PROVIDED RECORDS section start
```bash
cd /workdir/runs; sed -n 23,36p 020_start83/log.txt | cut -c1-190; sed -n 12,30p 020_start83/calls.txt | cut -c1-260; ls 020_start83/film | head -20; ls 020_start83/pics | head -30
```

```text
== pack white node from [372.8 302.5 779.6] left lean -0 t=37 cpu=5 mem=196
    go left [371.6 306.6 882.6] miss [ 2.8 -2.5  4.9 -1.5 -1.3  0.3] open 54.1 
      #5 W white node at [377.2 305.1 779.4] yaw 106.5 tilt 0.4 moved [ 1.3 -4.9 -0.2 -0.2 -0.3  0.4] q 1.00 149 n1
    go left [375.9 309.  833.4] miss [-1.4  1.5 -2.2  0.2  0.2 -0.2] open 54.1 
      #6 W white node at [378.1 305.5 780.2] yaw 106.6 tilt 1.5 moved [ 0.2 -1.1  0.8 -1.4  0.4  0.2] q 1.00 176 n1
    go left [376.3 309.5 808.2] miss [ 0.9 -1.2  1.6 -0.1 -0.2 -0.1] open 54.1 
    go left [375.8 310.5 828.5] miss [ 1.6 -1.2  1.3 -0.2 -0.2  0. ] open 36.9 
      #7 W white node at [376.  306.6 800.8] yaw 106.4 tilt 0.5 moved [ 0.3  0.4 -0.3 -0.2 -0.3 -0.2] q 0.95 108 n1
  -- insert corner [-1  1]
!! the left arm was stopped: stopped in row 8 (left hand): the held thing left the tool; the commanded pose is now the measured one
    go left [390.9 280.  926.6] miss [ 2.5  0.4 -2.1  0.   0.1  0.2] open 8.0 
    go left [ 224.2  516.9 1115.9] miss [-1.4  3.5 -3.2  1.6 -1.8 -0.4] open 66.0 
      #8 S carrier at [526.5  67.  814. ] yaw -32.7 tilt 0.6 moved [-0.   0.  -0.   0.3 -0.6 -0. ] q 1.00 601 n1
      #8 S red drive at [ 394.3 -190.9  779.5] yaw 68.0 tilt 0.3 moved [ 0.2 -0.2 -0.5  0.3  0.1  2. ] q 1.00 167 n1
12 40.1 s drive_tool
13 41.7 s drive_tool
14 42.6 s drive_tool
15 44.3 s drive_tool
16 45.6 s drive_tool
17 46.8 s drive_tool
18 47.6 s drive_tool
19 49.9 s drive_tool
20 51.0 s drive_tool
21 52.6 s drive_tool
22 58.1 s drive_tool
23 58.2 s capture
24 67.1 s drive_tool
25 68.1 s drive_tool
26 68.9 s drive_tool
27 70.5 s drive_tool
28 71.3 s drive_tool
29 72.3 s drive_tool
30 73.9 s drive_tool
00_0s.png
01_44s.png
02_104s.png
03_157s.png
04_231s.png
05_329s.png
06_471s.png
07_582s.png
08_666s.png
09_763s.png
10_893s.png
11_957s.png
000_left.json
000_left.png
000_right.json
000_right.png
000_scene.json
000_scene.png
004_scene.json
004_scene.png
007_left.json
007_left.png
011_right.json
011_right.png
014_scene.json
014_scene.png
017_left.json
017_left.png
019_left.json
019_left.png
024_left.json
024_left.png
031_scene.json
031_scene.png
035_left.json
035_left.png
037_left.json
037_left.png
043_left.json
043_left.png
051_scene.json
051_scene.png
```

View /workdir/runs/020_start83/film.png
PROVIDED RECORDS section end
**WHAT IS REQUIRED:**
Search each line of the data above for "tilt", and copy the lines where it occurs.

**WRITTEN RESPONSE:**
      #5 W white node at [377.2 305.1 779.4] yaw 106.5 tilt 0.4 moved [ 1.3 -4.9 -0.2 -0.2 -0.3  0.4] q 1.00 149 n1
      #6 W white node at [378.1 305.5 780.2] yaw 106.6 tilt 1.5 moved [ 0.2 -1.1  0.8 -1.4  0.4  0.2] q 1.00 176 n1
      #7 W white node at [376.  306.6 800.8] yaw 106.4 tilt 0.5 moved [ 0.3  0.4 -0.3 -0.2 -0.3 -0.2] q 0.95 108 n1
      #8 S carrier at [526.5  67.  814. ] yaw -32.7 tilt 0.6 moved [-0.   0.  -0.   0.3 -0.6 -0. ] q 1.00 601 n1
      #8 S red drive at [ 394.3 -190.9  779.5] yaw 68.0 tilt 0.3 moved [ 0.2 -0.2 -0.5  0.3  0.1  2. ] q 1.00 167 n1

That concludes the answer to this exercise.